After lunch he sat in the lounge drinking coffee. No one spoke to him, because they understood he was withdrawing. Sitting drinking from his cup, he could hear their conversation. They all knew one another.
“If you could see out from inside a dead person you could still see, but you couldn’t operate the eye muscles, so you couldn’t focus. You couldn’t turn your head or your eyeballs. All you could do would be wait until some object passed by. You’d be frozen. Just wait and wait. It’d be a terrible scene.”
He gazed down at the steam of his coffee, only that. The steam rose; he liked the smell.
“Hey.”
A hand touched him. From a woman.
“Hey.”
He looked sideways a little.
“How you doing?”
“Okay,” he said.
“Feel any better?”
“I feel okay,” he said.
He watched his coffee and the steam and did not look at her or any of them; he looked down and down at the coffee. He liked the warmth of the smell.
“You could see somebody when they passed by directly in front of you, and only then. Or whichever way you were looking, no other. If a leaf or something floated over your eye, that would be it, forever. Only the leaf. Nothing more; you couldn’t turn.”
“Okay,” he said, holding the coffee, the cup with both his hands.
“Imagine being sentient but not alive. Seeing and even knowing, but not alive. Just looking out. Recognizing but not being alive. A person can die and still go on. Sometimes what looks out at you from a person’s eyes maybe died back in childhood. What’s dead in there still looks out. It’s not just the body looking at you with nothing in it; there’s still something in there but it died and just keeps on looking and looking; it can’t stop looking.”
Another person said, “That’s what it means to die, to not be able to stop looking at whatever’s in front of you. Some darn thing placed directly there, with nothing you can do about it such as selecting anything or changing anything. You can only accept what’s put there as it is.”
“How’d you like to gaze at a beer can throughout eternity? It might not be so bad. There’d be nothing to fear.”
Before dinner, which was served to them in the dining room, they had Concept time. Several Concepts were put on the blackboard by different staff members and discussed.
He sat with his hands folded in his lap, watching the floor and listening to the big coffee urn heating up; it went whoopwhoop, and the sound frightened him.
“Living and unliving things are exchanging properties.”

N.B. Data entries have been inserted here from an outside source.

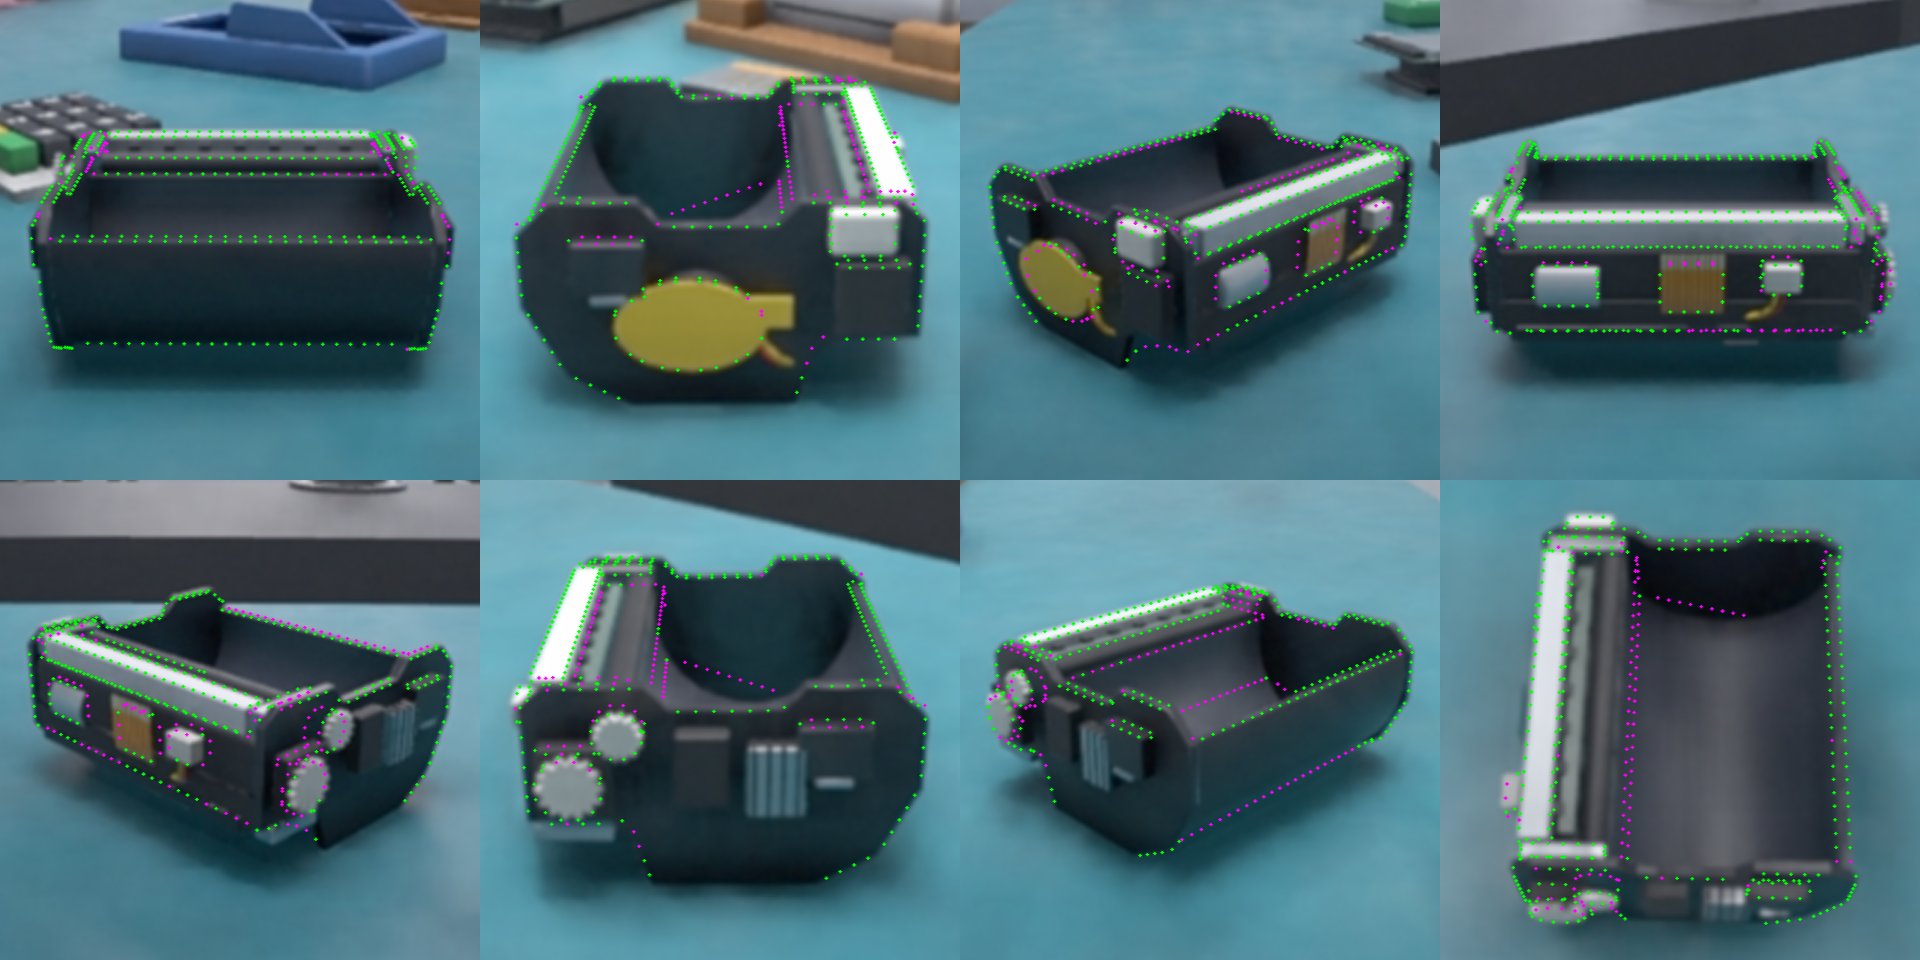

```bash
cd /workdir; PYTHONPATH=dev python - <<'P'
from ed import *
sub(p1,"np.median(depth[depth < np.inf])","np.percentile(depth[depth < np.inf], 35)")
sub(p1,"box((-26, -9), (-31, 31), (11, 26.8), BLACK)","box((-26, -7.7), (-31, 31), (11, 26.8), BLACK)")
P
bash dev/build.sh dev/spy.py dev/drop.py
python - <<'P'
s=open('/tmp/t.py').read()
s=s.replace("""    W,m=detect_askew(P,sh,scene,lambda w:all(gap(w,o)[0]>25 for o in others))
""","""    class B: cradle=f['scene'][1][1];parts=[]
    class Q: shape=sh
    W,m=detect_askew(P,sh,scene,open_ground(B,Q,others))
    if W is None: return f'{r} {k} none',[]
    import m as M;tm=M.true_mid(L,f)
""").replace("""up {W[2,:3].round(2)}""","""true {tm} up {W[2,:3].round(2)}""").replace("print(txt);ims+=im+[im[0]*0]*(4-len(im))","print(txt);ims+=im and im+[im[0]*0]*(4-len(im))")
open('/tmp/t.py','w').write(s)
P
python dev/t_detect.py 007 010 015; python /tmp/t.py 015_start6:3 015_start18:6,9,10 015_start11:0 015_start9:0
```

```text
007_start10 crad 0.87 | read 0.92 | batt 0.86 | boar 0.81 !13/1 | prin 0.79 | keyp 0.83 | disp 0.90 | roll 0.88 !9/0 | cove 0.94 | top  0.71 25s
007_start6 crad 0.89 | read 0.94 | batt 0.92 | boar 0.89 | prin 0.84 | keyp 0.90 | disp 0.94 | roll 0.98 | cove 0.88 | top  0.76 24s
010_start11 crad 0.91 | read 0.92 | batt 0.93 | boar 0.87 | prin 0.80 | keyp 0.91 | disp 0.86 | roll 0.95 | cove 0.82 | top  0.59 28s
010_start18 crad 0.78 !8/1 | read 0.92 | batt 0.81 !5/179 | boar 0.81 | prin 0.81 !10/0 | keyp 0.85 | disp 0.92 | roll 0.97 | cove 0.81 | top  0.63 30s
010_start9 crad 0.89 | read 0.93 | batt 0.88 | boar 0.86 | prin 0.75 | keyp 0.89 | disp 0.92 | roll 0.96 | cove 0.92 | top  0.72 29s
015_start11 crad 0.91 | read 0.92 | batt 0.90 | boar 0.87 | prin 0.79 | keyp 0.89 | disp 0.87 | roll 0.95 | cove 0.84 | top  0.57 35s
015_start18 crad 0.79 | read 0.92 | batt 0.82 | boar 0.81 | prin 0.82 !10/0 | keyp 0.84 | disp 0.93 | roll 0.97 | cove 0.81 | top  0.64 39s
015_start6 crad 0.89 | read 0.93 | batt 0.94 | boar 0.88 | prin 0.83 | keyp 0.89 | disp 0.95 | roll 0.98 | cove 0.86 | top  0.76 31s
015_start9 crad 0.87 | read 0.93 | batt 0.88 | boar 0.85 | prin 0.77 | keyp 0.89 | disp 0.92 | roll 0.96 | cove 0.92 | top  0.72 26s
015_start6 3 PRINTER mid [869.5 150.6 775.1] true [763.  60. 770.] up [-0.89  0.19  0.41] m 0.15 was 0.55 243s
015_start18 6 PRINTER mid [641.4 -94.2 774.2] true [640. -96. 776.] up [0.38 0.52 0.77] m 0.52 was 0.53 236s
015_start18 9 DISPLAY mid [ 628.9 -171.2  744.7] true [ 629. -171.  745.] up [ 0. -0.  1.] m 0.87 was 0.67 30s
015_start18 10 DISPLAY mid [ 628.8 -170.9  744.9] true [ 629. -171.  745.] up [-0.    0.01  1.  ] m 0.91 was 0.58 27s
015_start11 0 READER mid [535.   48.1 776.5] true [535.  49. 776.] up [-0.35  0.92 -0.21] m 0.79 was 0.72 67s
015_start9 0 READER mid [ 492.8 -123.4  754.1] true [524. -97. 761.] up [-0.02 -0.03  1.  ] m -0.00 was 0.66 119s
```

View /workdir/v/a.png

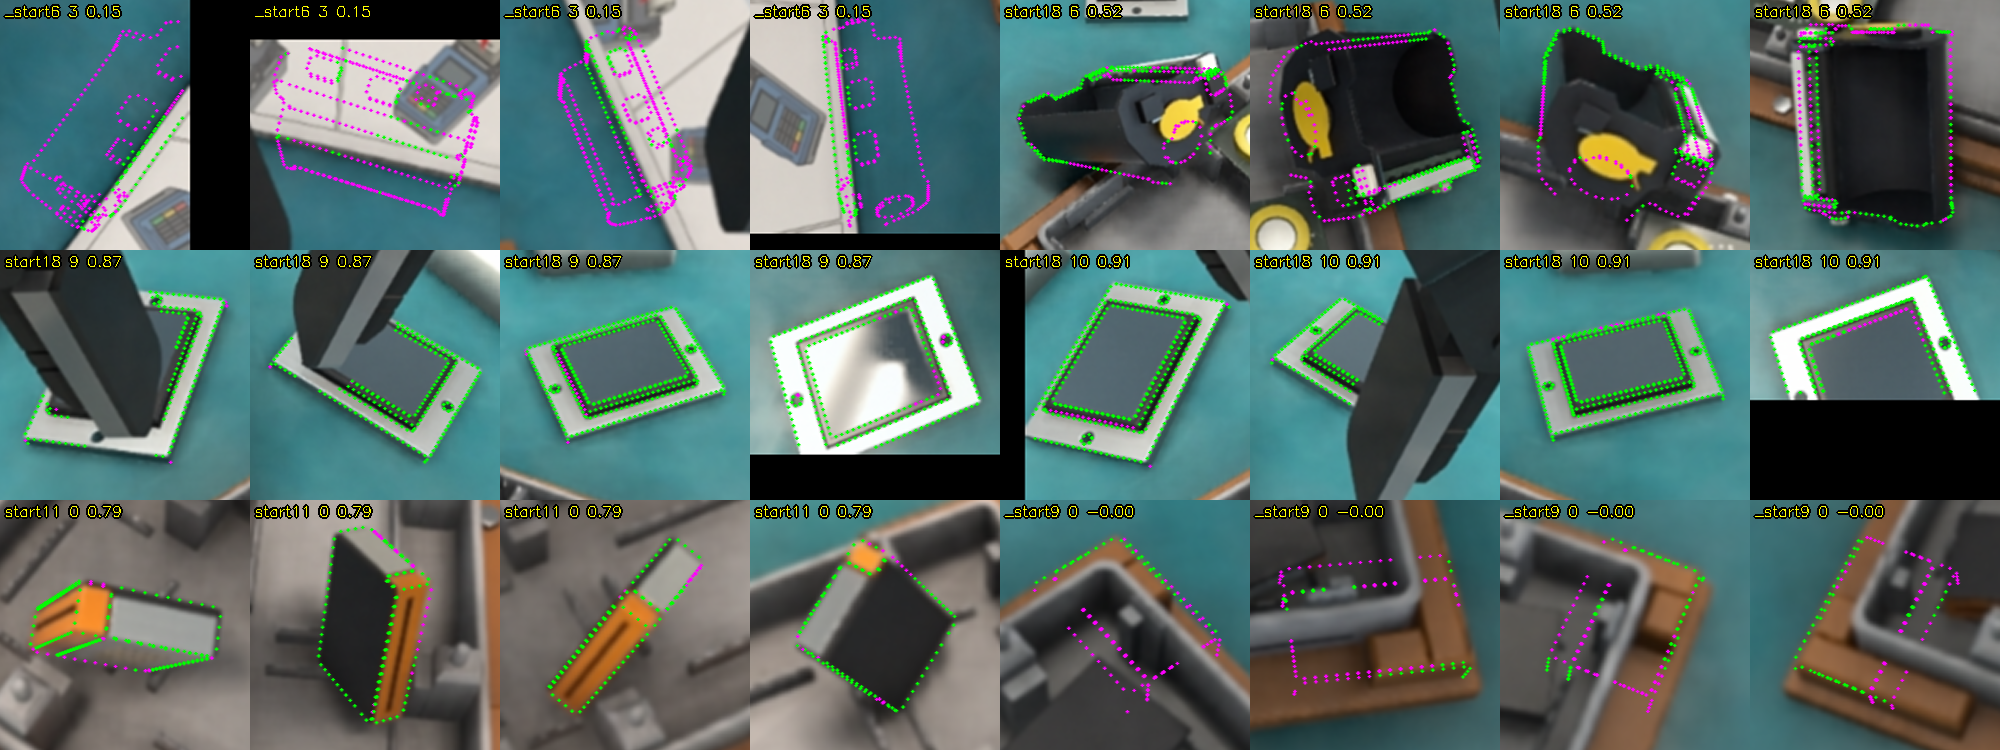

Seated here and there on folding chairs, everyone discussed that. They seemed familiar with the Concept. Evidently these were parts of New-Path’s way of thought, perhaps even memorized and then thought about again and again. Whoop-whoop.
“The drive of unliving things is stronger than the drive of living things.”
They talked about that. Whoop-whoop. The noise of the coffee urn got louder and louder and scared him more, but he did not move or look; he sat where he was, listening. It was hard to hear what they were saying, because of the urn.
“We are incorporating too much unliving drive within us. And exchanging—Will somebody go look at that damn coffeepot to see why it’s doing that?”
There was a break while someone examined the coffee urn. He sat staring down, waiting.
“I’ll write this again. ‘We are exchanging too much passive life for the reality outside us.’ ”
They discussed that. The coffee urn became silent, and they trooped over to get coffee.
“Don’t you want some coffee?” A voice behind him, touching him. “Ned? Bruce? What’s his name—Bruce?”
“Okay.” He got up and followed them to the coffee urn. He waited his turn. They watched as he put cream and sugar into his cup. They watched him return to his chair, the same one; he made certain he found it again, to reseat himself and go on listening. The warm coffee, its steam, made him feel good.
“Activity does not necessarily mean life. Quasars are active. And a monk meditating is not inanimate.”
He sat looking at the empty cup; it was a china mug. Turning it over, he discovered printing on the bottom, and cracked glaze. The mug looked old, but it had been made in Detroit.